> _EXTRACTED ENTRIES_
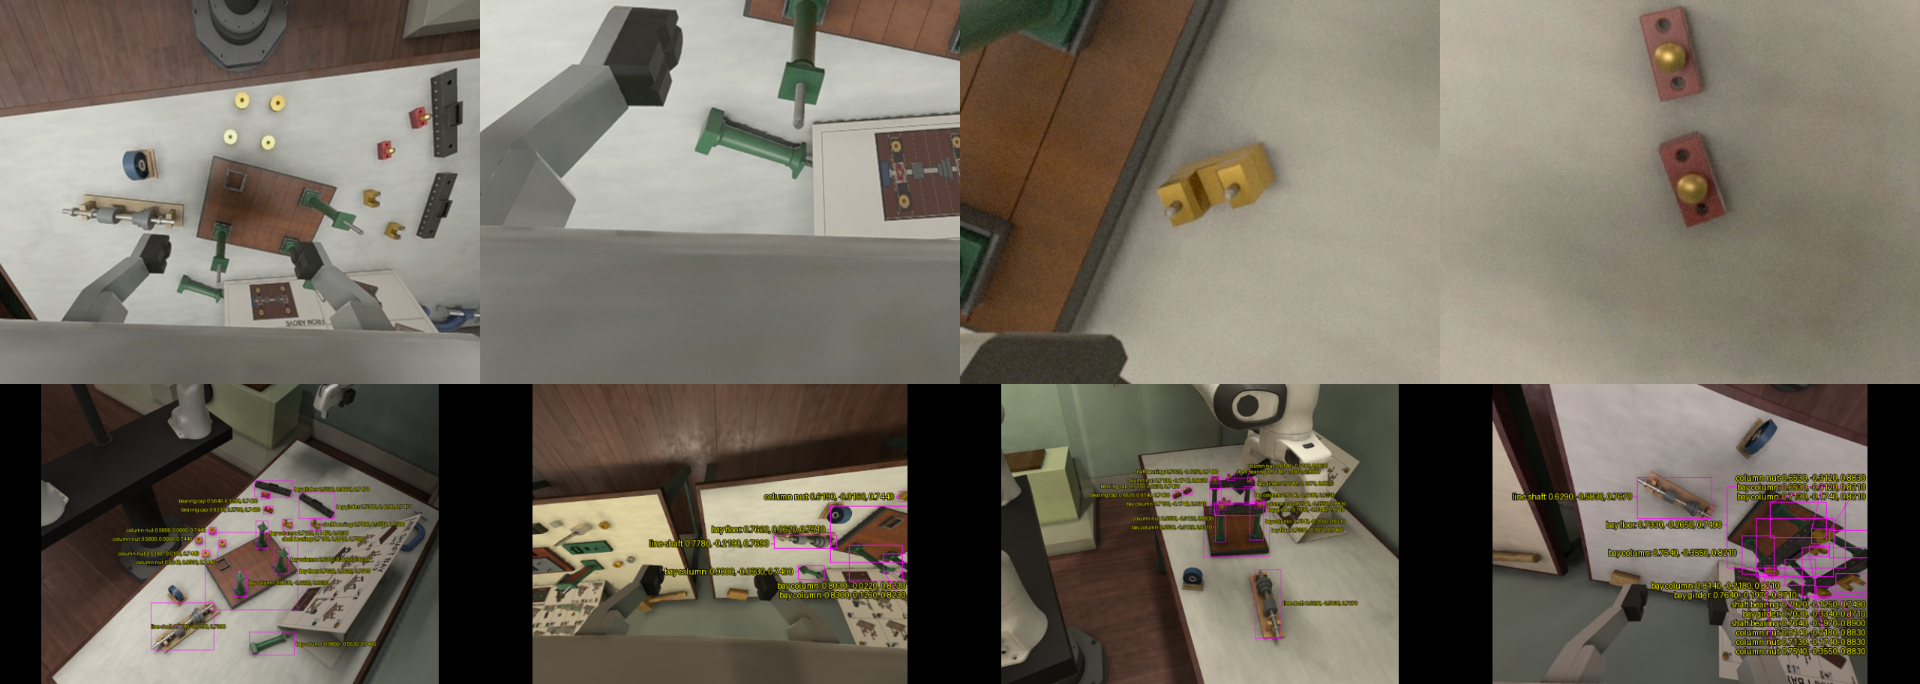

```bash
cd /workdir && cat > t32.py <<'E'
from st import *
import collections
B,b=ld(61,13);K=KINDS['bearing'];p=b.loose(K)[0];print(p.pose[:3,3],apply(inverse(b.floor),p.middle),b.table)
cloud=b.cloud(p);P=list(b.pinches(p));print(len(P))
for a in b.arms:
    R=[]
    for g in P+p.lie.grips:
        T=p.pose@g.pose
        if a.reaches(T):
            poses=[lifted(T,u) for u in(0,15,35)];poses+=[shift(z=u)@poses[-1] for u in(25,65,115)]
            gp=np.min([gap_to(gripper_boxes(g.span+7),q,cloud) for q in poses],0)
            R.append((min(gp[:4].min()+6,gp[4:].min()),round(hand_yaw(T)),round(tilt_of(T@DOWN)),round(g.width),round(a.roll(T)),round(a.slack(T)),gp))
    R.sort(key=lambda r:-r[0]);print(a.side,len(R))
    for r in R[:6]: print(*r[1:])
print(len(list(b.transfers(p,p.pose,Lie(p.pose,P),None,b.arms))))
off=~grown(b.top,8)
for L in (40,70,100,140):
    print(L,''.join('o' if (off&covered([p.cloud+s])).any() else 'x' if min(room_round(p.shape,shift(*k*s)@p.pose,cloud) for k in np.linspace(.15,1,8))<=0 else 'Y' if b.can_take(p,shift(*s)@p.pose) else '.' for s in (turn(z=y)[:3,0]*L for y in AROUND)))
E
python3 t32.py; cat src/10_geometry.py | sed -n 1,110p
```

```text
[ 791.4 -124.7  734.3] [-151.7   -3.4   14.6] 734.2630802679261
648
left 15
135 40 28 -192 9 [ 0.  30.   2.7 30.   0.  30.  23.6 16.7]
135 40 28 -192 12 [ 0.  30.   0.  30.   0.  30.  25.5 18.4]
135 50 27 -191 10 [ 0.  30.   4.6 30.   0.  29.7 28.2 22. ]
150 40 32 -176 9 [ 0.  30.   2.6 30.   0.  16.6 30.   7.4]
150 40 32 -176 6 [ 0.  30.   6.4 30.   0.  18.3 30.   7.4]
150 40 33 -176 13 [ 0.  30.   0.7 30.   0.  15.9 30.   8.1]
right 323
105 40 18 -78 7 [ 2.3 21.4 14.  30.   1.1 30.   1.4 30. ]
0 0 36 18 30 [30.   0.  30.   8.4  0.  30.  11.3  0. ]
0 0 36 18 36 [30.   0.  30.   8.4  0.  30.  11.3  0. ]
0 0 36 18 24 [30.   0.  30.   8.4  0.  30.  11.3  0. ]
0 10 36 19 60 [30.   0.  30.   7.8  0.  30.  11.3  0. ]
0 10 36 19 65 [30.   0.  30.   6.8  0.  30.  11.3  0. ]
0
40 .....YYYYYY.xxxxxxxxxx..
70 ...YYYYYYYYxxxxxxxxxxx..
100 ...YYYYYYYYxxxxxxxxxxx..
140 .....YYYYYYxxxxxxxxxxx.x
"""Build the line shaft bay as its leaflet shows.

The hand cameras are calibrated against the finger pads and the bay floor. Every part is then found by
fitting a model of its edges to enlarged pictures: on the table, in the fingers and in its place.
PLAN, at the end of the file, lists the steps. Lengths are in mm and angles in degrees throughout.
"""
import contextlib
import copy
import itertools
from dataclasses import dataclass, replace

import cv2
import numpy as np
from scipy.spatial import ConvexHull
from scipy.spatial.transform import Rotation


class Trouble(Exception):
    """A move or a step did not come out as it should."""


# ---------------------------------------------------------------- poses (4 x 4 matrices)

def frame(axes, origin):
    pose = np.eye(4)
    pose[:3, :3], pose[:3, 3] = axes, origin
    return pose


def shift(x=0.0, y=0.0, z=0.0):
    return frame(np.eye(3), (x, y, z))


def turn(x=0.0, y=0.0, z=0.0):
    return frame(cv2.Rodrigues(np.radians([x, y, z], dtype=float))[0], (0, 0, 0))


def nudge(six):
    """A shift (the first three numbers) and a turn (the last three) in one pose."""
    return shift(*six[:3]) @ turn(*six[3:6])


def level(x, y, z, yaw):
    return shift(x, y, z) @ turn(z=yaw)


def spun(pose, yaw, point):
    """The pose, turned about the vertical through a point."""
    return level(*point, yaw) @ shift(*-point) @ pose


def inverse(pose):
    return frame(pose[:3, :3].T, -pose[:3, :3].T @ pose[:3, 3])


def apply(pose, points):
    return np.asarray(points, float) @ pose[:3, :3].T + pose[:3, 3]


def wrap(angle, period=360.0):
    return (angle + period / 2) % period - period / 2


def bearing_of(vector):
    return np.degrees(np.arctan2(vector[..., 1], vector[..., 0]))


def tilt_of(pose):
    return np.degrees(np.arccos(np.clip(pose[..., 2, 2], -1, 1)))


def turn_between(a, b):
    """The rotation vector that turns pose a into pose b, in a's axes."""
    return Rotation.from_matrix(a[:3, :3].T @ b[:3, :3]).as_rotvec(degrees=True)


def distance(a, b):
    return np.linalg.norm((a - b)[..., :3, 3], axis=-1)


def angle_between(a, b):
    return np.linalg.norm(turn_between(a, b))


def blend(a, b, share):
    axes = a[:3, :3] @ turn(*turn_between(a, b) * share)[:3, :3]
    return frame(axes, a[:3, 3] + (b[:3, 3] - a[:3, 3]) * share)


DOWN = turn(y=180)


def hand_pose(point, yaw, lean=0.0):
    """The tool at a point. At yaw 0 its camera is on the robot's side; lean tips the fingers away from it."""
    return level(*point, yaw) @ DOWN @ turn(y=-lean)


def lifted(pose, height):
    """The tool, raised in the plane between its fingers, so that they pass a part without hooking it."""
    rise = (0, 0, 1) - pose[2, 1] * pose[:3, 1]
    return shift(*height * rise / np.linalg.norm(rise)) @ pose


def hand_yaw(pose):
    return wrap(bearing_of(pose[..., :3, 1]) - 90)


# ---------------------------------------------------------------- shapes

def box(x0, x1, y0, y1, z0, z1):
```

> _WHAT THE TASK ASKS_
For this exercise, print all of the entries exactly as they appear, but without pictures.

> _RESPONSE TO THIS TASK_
```bash
cd /workdir && cat > t32.py <<'E'
from st import *
import collections
B,b=ld(61,13);K=KINDS['bearing'];p=b.loose(K)[0];print(p.pose[:3,3],apply(inverse(b.floor),p.middle),b.table)
cloud=b.cloud(p);P=list(b.pinches(p));print(len(P))
for a in b.arms:
    R=[]
    for g in P+p.lie.grips:
        T=p.pose@g.pose
        if a.reaches(T):
            poses=[lifted(T,u) for u in(0,15,35)];poses+=[shift(z=u)@poses[-1] for u in(25,65,115)]
            gp=np.min([gap_to(gripper_boxes(g.span+7),q,cloud) for q in poses],0)
            R.append((min(gp[:4].min()+6,gp[4:].min()),round(hand_yaw(T)),round(tilt_of(T@DOWN)),round(g.width),round(a.roll(T)),round(a.slack(T)),gp))
    R.sort(key=lambda r:-r[0]);print(a.side,len(R))
    for r in R[:6]: print(*r[1:])
print(len(list(b.transfers(p,p.pose,Lie(p.pose,P),None,b.arms))))
off=~grown(b.top,8)
for L in (40,70,100,140):
    print(L,''.join('o' if (off&covered([p.cloud+s])).any() else 'x' if min(room_round(p.shape,shift(*k*s)@p.pose,cloud) for k in np.linspace(.15,1,8))<=0 else 'Y' if b.can_take(p,shift(*s)@p.pose) else '.' for s in (turn(z=y)[:3,0]*L for y in AROUND)))
E
python3 t32.py; cat src/10_geometry.py | sed -n 1,110p
```

```text
[ 791.4 -124.7  734.3] [-151.7   -3.4   14.6] 734.2630802679261
648
left 15
135 40 28 -192 9 [ 0.  30.   2.7 30.   0.  30.  23.6 16.7]
135 40 28 -192 12 [ 0.  30.   0.  30.   0.  30.  25.5 18.4]
135 50 27 -191 10 [ 0.  30.   4.6 30.   0.  29.7 28.2 22. ]
150 40 32 -176 9 [ 0.  30.   2.6 30.   0.  16.6 30.   7.4]
150 40 32 -176 6 [ 0.  30.   6.4 30.   0.  18.3 30.   7.4]
150 40 33 -176 13 [ 0.  30.   0.7 30.   0.  15.9 30.   8.1]
right 323
105 40 18 -78 7 [ 2.3 21.4 14.  30.   1.1 30.   1.4 30. ]
0 0 36 18 30 [30.   0.  30.   8.4  0.  30.  11.3  0. ]
0 0 36 18 36 [30.   0.  30.   8.4  0.  30.  11.3  0. ]
0 0 36 18 24 [30.   0.  30.   8.4  0.  30.  11.3  0. ]
0 10 36 19 60 [30.   0.  30.   7.8  0.  30.  11.3  0. ]
0 10 36 19 65 [30.   0.  30.   6.8  0.  30.  11.3  0. ]
0
40 .....YYYYYY.xxxxxxxxxx..
70 ...YYYYYYYYxxxxxxxxxxx..
100 ...YYYYYYYYxxxxxxxxxxx..
140 .....YYYYYYxxxxxxxxxxx.x
"""Build the line shaft bay as its leaflet shows.

The hand cameras are calibrated against the finger pads and the bay floor. Every part is then found by
fitting a model of its edges to enlarged pictures: on the table, in the fingers and in its place.
PLAN, at the end of the file, lists the steps. Lengths are in mm and angles in degrees throughout.
"""
import contextlib
import copy
import itertools
from dataclasses import dataclass, replace

import cv2
import numpy as np
from scipy.spatial import ConvexHull
from scipy.spatial.transform import Rotation


class Trouble(Exception):
    """A move or a step did not come out as it should."""


# ---------------------------------------------------------------- poses (4 x 4 matrices)

def frame(axes, origin):
    pose = np.eye(4)
    pose[:3, :3], pose[:3, 3] = axes, origin
    return pose


def shift(x=0.0, y=0.0, z=0.0):
    return frame(np.eye(3), (x, y, z))


def turn(x=0.0, y=0.0, z=0.0):
    return frame(cv2.Rodrigues(np.radians([x, y, z], dtype=float))[0], (0, 0, 0))


def nudge(six):
    """A shift (the first three numbers) and a turn (the last three) in one pose."""
    return shift(*six[:3]) @ turn(*six[3:6])


def level(x, y, z, yaw):
    return shift(x, y, z) @ turn(z=yaw)


def spun(pose, yaw, point):
    """The pose, turned about the vertical through a point."""
    return level(*point, yaw) @ shift(*-point) @ pose


def inverse(pose):
    return frame(pose[:3, :3].T, -pose[:3, :3].T @ pose[:3, 3])


def apply(pose, points):
    return np.asarray(points, float) @ pose[:3, :3].T + pose[:3, 3]


def wrap(angle, period=360.0):
    return (angle + period / 2) % period - period / 2


def bearing_of(vector):
    return np.degrees(np.arctan2(vector[..., 1], vector[..., 0]))


def tilt_of(pose):
    return np.degrees(np.arccos(np.clip(pose[..., 2, 2], -1, 1)))


def turn_between(a, b):
    """The rotation vector that turns pose a into pose b, in a's axes."""
    return Rotation.from_matrix(a[:3, :3].T @ b[:3, :3]).as_rotvec(degrees=True)


def distance(a, b):
    return np.linalg.norm((a - b)[..., :3, 3], axis=-1)


def angle_between(a, b):
    return np.linalg.norm(turn_between(a, b))


def blend(a, b, share):
    axes = a[:3, :3] @ turn(*turn_between(a, b) * share)[:3, :3]
    return frame(axes, a[:3, 3] + (b[:3, 3] - a[:3, 3]) * share)


DOWN = turn(y=180)


def hand_pose(point, yaw, lean=0.0):
    """The tool at a point. At yaw 0 its camera is on the robot's side; lean tips the fingers away from it."""
    return level(*point, yaw) @ DOWN @ turn(y=-lean)


def lifted(pose, height):
    """The tool, raised in the plane between its fingers, so that they pass a part without hooking it."""
    rise = (0, 0, 1) - pose[2, 1] * pose[:3, 1]
    return shift(*height * rise / np.linalg.norm(rise)) @ pose


def hand_yaw(pose):
    return wrap(bearing_of(pose[..., :3, 1]) - 90)


# ---------------------------------------------------------------- shapes

def box(x0, x1, y0, y1, z0, z1):
```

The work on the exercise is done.